So, I was writing this insightful, magnificently structured essay on Hillary Clinton and the revolution that will not happen when she’s elected. The GOP is right about that; Clinton is the very embodiment of the liberal establishment — which is in some ways fine, at least the parts that have to do with equality and tolerance. But liberal solutions — public housing, welfare to work, urban renewal — have not worked, and we’re back in “now what?” land.
Here’s the opening paragraph:
“Magical thinking can be found in unexpected places. Currently, there’s a feeling among many in my karass that we must say nothing bad about Hillary Clinton because some voter in Pennsylvania will hear about it and convince 10,000 of his fellow citizens to vote for Donald Trump and therefore threaten the Supreme Court, Obamacare and all Muslims everywhere.”
And then I talk about foreign policy (largely unmentioned in the campaign) and poverty (ditto — instead the talk is all about middle class families and how they’ve suffered in the new kleptocracy; the poor have suffered even more, but no one wants to talk about them, because we have this notion that poverty is a character defect).

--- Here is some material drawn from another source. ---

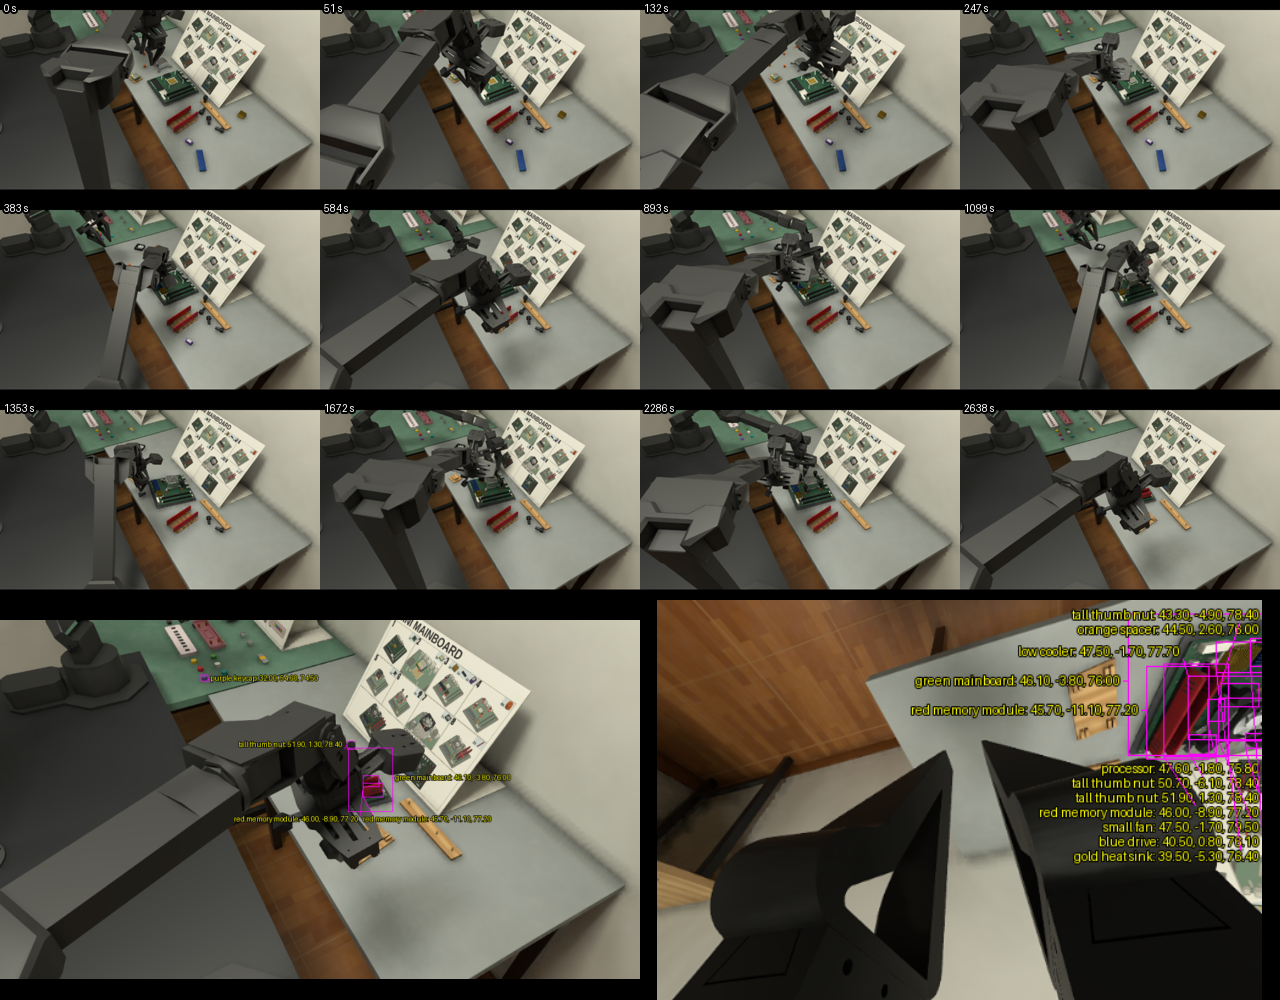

(Notice how the italicized paragraph reads a lot better than the one after it? I had wonderful paragraphs, adept turns of phrase, and a blog post that veered between the obvious and the obscure, with a little “just plain wrong” thrown in. That’s what I had: entirely bogus, yet well written, paragraphs).
No one wants to talk about the sad realities of American history. Whatever we say, we are a warlike people. We have the largest army in the history of everything. We believe that it’s our God-derived right to tell other countries what to do. We have killed children and old people, doctors and priests and cab drivers and farmers. We committed genocide against our own native peoples. We continue to lock up the innocent; we continue to use torture to punish them. (Solitary confinement is torture; in our saner moments, we recognize that). And so forth: I tried to list our various sins, but I became too depressed and had to make myself a nice pot of tea. Herbal.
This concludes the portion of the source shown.